Despite the subzero temperatures and steady snow as voters go the polls Tuesday in New Hampshire, it's been an unusually warm and gentle campaign season, especially on television.
But those temperate politics are not expected to last. New Hampshire's cozy house parties and intimate town-hall meetings will be replaced by hurried tarmac touchdowns and big impersonal rallies. Gone, too, will be the kind of up-close-and-personal local media coverage that gives New Hampshire voters a chance to assess each contender thoroughly, if they hadn't already met him in person.
And with that goes the political intimacy that this year, in particular, has discouraged negativity in Iowa and New Hampshire.
No matter what happens at the ballot box Tuesday, at least six of the seven candidates are expected to compete next Tuesday in the seven contests from South Carolina to Missouri to New Mexico.
Voters in these primaries face an entirely different set of calculations. They'll be much more dependent on the national media to get a sense of the field. And so TV advertising will be far more critical, in both senses of the word. "On Wednesday, the gloves come off," says Tobe Berkovitz, a political analyst at Boston University. "The less engaged and the less informed the voters are, in general, the better negative advertising works, because that's their only frame of reference."
But here in New Hampshire, voters are getting a clear sense of what each candidate would at least like them to think. Thanks to what can be called the Iowa wind-chill effect, which dampened campaigns' taste for the negative, voters have been treated to a steady diet of mostly uplifting ads touting leadership, integrity, honesty, and courage.
John Kerry promises he'll "take the fight to George Bush every day." Howard Dean "stands up for what's right, when it's not popular ... the test of a true leader." Wesley Clark touts his ability to "get things done by putting principle above politics."
Whatever jabs exist are subtle, such as Dr. Dean's point that he spoke out against the Iraq war and the president's economic plan while "other Democrats" were silent.
There's been one clear beneficiary of this kinder and gentler tone: Senator Kerry, the front-runner who's escaped the beatings usually inflicted on whoever is in the No. 1 spot. "He's also in the envious position of being in a multicandidate field," says Professor Berkovitz, "which means if a candidate attacks Kerry and brings his poll numbers down a little bit, it doesn't necessarily mean the attacker's numbers are going to go up."

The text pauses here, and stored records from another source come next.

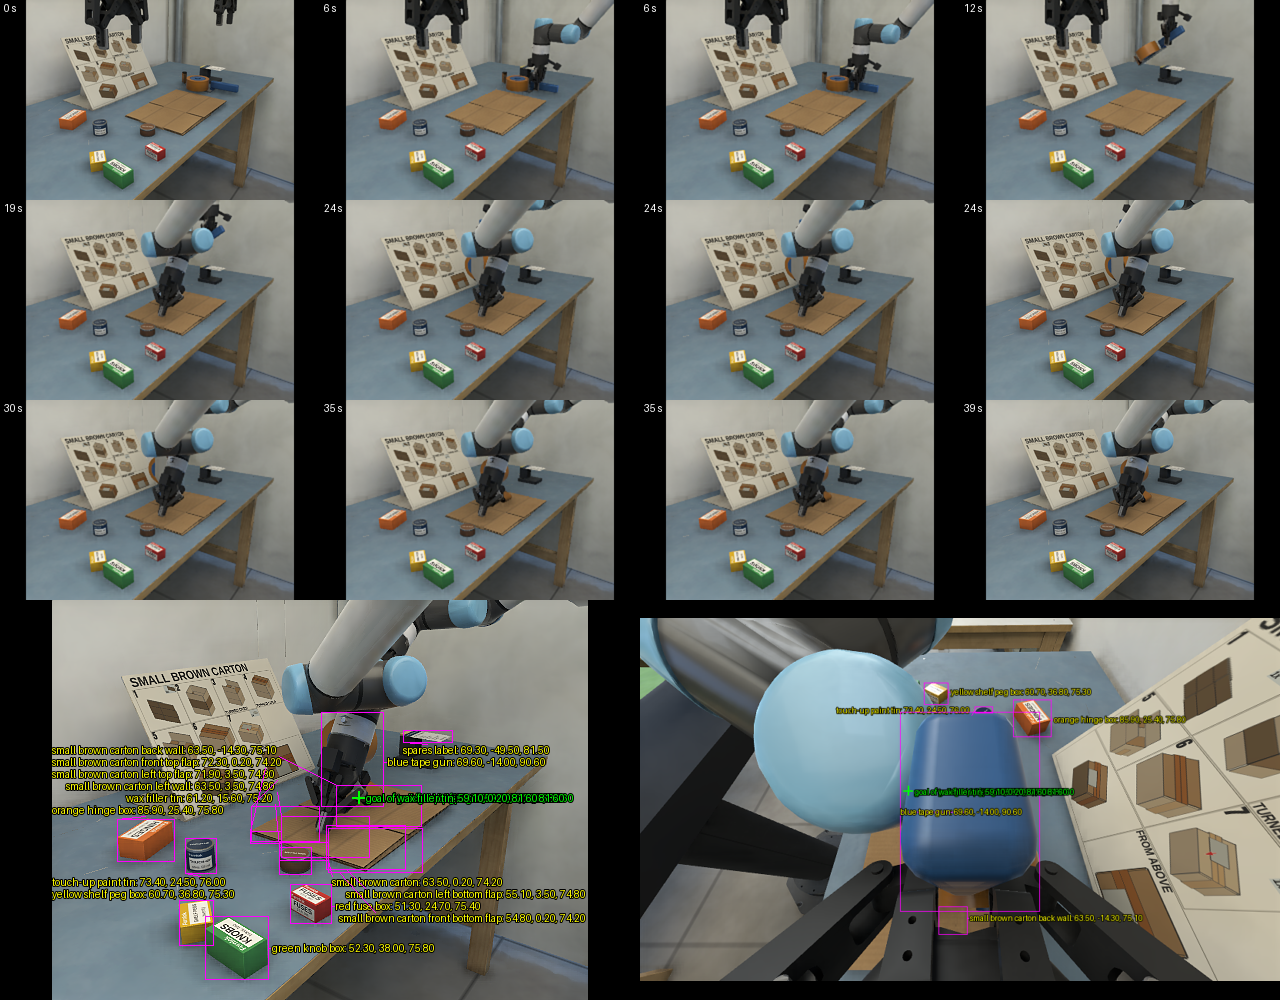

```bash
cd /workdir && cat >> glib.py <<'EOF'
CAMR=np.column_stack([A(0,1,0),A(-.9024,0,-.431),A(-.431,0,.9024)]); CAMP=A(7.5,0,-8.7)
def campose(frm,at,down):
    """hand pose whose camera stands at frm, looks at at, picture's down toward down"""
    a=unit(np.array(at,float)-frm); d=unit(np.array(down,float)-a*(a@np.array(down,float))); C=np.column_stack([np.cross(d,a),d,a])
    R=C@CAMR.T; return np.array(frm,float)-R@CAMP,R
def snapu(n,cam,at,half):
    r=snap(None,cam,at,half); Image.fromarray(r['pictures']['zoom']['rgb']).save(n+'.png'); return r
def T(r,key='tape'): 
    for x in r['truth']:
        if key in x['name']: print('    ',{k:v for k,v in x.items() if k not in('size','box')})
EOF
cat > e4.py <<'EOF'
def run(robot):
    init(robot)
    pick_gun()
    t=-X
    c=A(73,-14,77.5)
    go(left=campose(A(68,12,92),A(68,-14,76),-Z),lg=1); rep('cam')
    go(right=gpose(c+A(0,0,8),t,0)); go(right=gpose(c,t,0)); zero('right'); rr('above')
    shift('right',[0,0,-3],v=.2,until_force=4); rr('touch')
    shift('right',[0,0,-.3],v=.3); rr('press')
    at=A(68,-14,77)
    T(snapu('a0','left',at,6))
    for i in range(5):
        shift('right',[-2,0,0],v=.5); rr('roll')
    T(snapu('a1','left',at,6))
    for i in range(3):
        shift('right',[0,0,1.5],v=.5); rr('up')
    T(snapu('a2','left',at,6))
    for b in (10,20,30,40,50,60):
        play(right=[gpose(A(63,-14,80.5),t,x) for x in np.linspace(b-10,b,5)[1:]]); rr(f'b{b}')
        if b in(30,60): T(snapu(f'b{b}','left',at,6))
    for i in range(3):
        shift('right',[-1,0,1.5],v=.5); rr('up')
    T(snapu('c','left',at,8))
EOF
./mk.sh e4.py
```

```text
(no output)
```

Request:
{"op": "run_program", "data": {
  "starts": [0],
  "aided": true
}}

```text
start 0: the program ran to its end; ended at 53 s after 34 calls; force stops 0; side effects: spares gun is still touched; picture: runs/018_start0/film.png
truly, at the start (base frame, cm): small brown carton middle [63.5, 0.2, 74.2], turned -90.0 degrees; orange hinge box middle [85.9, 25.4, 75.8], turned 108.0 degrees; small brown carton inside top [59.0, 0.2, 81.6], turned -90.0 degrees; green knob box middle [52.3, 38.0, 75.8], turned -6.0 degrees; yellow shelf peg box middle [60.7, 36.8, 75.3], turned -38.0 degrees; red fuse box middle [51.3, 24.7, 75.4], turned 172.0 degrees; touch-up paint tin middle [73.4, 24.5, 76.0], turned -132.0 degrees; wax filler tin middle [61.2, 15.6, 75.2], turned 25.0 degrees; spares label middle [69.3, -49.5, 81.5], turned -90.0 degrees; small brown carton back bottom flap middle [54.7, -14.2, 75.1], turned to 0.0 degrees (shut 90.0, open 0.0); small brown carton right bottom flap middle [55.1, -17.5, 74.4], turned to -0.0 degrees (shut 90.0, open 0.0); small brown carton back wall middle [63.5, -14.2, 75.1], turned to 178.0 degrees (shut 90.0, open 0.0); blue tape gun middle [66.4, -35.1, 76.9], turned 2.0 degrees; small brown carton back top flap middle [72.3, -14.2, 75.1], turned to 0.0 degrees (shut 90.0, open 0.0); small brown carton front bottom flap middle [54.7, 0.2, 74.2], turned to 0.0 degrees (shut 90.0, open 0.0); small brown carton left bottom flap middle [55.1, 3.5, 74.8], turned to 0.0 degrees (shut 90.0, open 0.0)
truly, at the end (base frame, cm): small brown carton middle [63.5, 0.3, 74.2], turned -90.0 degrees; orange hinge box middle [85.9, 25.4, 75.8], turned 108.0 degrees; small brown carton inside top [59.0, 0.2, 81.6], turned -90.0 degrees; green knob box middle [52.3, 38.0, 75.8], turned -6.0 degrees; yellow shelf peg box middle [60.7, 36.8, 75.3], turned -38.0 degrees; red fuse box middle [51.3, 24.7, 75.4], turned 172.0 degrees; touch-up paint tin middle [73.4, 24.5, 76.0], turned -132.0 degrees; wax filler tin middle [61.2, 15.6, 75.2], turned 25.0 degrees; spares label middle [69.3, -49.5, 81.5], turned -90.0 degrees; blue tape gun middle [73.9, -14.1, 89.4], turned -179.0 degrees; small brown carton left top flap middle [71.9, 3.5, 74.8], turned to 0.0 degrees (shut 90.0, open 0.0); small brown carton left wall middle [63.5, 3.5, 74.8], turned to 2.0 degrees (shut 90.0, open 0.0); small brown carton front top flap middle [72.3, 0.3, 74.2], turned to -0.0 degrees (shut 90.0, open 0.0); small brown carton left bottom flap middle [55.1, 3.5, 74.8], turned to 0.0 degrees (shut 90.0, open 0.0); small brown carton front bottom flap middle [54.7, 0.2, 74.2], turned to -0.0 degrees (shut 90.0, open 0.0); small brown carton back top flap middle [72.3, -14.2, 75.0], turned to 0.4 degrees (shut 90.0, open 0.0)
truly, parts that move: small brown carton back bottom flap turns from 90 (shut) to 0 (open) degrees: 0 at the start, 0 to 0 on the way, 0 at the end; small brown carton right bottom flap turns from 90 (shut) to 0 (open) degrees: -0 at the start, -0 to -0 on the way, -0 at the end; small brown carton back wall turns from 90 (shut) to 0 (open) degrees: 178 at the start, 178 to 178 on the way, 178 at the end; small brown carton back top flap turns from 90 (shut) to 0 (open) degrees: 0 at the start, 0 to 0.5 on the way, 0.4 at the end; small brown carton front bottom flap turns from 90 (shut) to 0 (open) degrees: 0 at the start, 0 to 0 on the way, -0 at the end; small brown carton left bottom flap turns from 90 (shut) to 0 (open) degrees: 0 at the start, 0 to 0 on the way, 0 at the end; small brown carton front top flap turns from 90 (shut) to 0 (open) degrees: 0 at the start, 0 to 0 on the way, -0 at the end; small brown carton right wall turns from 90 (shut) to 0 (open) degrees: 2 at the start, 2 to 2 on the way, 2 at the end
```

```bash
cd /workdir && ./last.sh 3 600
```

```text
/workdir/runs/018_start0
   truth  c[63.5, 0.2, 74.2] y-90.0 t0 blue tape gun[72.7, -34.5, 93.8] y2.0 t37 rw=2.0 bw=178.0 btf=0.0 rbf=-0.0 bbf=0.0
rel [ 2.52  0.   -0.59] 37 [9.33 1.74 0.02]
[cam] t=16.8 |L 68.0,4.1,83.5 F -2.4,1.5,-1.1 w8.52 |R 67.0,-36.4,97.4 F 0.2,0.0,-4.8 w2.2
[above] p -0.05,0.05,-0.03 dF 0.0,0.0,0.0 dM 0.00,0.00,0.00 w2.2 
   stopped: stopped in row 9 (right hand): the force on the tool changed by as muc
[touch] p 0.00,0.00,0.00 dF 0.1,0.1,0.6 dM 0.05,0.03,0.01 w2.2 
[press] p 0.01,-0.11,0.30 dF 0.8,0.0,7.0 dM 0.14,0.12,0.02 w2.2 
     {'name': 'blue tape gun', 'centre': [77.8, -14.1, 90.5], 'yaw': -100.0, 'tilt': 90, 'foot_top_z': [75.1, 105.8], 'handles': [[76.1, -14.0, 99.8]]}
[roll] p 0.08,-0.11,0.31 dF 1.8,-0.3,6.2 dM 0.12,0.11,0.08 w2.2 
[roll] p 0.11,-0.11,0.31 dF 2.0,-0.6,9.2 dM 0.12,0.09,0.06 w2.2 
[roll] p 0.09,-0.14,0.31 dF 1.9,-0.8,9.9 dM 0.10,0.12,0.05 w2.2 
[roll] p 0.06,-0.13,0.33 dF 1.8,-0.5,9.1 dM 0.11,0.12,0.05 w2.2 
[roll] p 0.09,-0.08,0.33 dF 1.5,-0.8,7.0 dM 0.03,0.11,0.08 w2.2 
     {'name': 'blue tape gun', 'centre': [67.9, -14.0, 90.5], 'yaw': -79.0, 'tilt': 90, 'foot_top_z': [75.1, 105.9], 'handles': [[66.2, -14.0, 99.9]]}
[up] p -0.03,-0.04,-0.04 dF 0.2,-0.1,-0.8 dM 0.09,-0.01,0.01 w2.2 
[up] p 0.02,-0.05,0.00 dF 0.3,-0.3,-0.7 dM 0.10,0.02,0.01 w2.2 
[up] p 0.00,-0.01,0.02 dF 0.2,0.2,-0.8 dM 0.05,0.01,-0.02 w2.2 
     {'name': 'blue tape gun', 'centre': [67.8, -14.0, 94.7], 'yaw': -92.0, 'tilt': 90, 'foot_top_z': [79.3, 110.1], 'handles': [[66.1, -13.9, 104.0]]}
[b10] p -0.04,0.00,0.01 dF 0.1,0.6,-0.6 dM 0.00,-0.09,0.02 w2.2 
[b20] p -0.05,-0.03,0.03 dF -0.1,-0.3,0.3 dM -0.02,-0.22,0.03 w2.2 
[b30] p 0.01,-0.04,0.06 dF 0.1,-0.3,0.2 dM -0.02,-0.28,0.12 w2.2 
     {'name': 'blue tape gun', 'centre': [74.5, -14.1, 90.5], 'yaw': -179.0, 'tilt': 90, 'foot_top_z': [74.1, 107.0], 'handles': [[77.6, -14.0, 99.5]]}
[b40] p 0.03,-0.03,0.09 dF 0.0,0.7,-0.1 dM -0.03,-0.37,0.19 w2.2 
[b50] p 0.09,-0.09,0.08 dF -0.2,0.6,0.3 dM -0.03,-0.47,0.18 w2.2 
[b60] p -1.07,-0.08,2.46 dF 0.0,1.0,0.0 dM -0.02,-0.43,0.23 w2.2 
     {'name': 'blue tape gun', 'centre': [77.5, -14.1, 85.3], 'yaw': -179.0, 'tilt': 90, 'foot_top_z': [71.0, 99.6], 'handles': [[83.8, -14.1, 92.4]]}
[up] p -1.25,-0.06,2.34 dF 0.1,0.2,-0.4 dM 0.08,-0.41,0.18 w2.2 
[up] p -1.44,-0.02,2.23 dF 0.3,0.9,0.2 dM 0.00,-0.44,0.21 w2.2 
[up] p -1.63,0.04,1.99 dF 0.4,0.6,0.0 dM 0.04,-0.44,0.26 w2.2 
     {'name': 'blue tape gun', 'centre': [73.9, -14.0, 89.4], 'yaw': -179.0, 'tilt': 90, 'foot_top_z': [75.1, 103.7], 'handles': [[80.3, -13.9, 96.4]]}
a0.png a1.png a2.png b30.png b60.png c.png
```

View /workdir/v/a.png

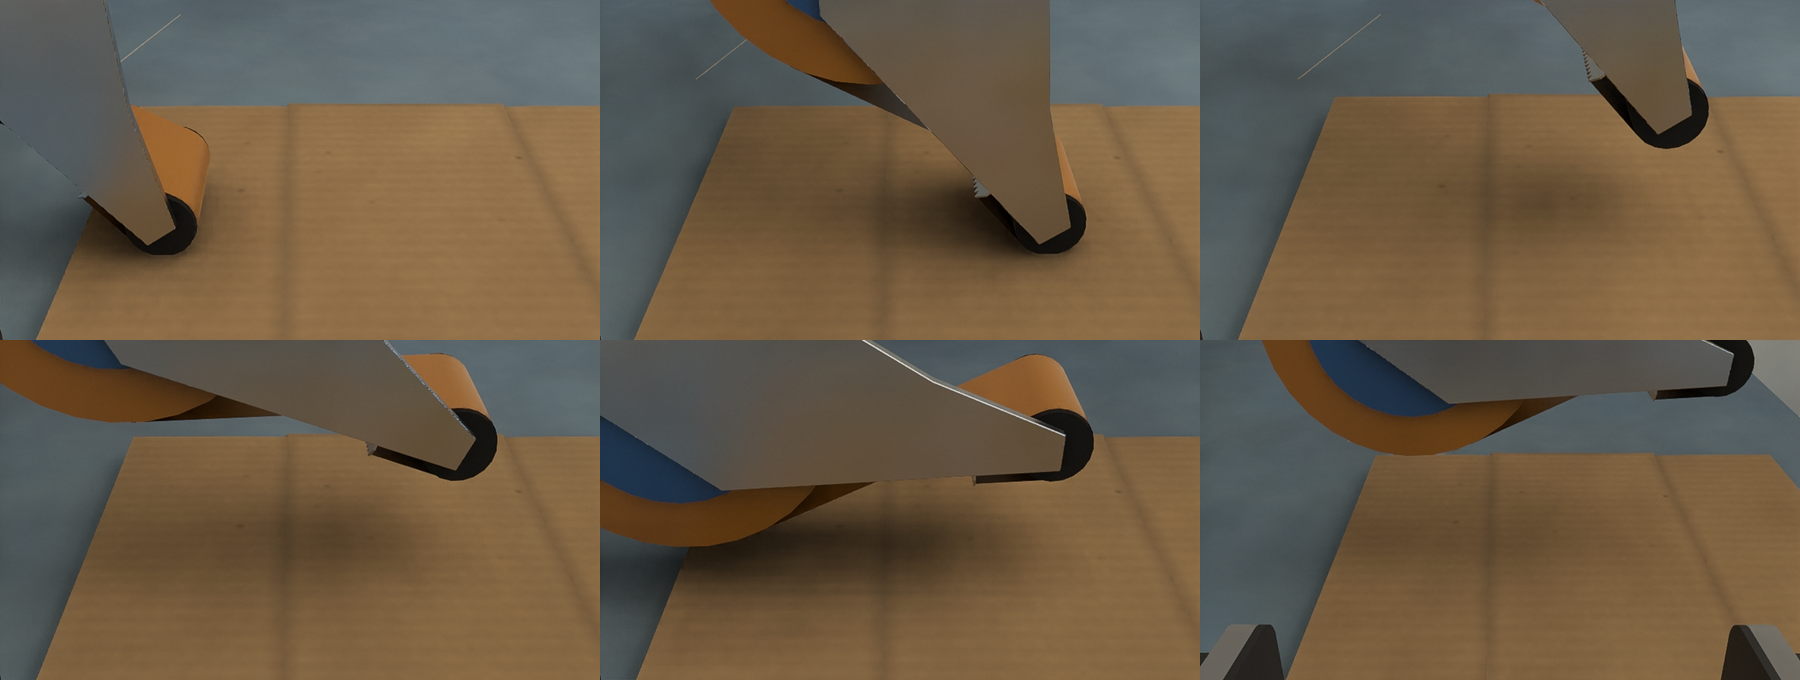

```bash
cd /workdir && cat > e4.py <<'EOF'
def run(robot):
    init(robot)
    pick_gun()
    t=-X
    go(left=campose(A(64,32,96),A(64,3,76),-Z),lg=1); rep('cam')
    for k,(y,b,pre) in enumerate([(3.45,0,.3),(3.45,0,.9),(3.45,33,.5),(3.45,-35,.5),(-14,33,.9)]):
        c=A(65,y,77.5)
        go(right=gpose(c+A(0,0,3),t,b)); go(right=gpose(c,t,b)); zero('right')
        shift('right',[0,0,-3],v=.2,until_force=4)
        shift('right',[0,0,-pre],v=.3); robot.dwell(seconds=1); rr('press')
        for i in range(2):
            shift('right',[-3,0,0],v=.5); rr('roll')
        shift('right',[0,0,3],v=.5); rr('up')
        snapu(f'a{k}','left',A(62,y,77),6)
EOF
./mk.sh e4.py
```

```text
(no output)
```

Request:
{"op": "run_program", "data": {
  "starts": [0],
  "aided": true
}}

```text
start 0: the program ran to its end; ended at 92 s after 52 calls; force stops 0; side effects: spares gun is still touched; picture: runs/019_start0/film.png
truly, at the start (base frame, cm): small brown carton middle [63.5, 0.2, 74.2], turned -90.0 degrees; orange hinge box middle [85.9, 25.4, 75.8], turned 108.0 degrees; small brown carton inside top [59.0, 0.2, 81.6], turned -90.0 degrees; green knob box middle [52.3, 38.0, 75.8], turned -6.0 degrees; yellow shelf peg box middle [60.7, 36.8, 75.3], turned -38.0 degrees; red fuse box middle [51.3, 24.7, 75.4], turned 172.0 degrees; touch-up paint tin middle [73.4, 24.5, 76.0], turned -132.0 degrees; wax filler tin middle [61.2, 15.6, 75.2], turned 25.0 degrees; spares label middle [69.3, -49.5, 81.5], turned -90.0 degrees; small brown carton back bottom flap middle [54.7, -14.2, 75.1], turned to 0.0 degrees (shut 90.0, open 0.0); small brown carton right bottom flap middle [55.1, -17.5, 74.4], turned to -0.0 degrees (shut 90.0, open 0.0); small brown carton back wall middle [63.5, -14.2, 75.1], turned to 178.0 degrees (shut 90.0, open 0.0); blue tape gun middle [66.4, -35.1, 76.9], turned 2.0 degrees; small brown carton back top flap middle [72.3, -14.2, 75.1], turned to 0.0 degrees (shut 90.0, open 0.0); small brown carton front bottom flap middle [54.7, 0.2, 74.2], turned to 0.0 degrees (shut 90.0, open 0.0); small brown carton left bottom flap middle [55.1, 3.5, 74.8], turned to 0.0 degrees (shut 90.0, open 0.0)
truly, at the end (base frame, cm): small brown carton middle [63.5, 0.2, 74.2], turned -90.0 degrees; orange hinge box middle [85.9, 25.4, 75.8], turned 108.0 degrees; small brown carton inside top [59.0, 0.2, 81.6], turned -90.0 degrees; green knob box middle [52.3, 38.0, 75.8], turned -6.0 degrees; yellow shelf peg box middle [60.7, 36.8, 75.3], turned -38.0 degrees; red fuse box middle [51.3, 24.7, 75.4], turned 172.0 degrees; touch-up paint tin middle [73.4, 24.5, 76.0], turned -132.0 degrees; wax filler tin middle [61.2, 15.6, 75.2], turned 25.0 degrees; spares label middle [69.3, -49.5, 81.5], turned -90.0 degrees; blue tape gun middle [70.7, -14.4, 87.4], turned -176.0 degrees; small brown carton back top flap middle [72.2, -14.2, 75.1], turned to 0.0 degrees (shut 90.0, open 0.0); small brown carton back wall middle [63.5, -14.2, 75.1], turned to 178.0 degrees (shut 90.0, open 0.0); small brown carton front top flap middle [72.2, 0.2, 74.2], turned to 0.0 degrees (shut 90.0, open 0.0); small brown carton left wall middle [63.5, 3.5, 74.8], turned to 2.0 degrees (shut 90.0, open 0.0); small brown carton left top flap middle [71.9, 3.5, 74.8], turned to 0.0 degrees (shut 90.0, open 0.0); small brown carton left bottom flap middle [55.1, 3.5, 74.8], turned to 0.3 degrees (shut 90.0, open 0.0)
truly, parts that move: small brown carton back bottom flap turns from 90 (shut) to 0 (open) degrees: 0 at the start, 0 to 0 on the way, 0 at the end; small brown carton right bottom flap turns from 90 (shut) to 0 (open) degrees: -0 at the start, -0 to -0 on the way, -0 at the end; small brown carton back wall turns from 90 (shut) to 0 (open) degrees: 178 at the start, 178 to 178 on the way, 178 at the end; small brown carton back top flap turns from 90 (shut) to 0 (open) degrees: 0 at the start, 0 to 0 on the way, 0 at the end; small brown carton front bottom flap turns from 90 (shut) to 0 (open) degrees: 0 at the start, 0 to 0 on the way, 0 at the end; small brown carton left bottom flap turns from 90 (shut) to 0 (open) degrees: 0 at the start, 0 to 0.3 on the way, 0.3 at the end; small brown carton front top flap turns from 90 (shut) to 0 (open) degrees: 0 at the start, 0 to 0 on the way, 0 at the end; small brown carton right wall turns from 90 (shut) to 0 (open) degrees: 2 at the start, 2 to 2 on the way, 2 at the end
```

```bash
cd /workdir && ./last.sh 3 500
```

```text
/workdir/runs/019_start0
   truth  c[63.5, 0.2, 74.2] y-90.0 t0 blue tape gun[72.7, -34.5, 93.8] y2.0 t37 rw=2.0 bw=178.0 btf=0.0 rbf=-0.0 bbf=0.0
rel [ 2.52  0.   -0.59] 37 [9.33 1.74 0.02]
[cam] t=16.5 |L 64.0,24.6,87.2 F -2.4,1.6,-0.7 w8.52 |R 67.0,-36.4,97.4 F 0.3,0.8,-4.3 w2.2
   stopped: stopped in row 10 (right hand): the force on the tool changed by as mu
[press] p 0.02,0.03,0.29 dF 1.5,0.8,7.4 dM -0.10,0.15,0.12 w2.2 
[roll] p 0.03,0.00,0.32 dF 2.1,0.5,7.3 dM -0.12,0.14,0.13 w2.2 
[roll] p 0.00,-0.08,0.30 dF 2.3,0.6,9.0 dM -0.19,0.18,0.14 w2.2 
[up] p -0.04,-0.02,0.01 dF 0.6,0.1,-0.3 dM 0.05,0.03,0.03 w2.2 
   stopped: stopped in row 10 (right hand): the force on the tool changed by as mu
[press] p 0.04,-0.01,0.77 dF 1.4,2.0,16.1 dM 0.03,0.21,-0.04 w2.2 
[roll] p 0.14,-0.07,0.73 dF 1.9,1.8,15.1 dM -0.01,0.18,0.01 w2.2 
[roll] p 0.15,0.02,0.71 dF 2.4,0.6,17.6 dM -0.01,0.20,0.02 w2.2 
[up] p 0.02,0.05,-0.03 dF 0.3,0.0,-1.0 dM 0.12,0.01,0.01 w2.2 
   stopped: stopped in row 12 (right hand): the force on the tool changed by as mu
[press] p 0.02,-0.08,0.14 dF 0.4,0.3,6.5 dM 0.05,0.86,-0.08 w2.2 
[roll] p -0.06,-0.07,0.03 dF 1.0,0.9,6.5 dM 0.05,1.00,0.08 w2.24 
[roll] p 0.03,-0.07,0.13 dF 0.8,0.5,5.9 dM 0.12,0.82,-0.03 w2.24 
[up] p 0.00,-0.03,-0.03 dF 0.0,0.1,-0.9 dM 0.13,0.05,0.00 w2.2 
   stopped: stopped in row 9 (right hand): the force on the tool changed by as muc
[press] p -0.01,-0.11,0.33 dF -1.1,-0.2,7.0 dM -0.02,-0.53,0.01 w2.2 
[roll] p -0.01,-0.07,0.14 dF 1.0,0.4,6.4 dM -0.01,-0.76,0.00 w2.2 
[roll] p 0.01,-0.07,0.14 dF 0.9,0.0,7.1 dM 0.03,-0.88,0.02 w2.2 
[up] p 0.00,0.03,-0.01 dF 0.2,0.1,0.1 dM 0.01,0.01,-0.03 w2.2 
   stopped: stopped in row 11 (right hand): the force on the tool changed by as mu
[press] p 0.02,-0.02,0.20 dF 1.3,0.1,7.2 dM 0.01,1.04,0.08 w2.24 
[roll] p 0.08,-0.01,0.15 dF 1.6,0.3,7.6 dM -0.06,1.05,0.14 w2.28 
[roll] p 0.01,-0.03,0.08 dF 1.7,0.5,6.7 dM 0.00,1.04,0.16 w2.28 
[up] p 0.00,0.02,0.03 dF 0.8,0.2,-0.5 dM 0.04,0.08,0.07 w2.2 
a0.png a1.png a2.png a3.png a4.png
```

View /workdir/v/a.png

In Iowa, some of those attackers even went down. But don't think that means a permanent end to the infamous attack ad. Voters almost always say they don't like them, but they watch them. In fact, negative ads have proved to be very effective in getting out information that people remember, for good or bad. "If I told you candidate X was a nice guy and good with his family, you might remember it for 10 seconds," says political analyst Dan Payne. "But if I told you he had a mistress in a nearby town, you'd remember it, probably believe it, and even traffic it a bit."
So there's a delicate line to walk. Because of the risk of offending some voters, the attack ads are sometimes reserved for when candidates are feeling desperate. After Tuesday, that could be case.
Sen. Joe Lieberman of Connecticut has been floundering in the single digits. Unless a surge of independent voters gives him a surprise boost, it's expected that he'll leave the race Wednesday. If Lieberman does decide to stay in, strategists contend that he'll have to go negative.
"If he stays in, he'll have to go to some state, plant the flag, and attack whoever is in his way," says Mr. Payne.
The same is true for retired Gen. Wesley Clark, whose once commanding second place in the polls here has disappeared. Now polls have him slipping into the teens.
Indeed, as Berkovitz says, expect the behind-the-scenes "venom dealers" to come out Wednesday. They'll try to paint unpleasant pictures of the opposition, while on the surface at least, the candidates try to stay above the fray.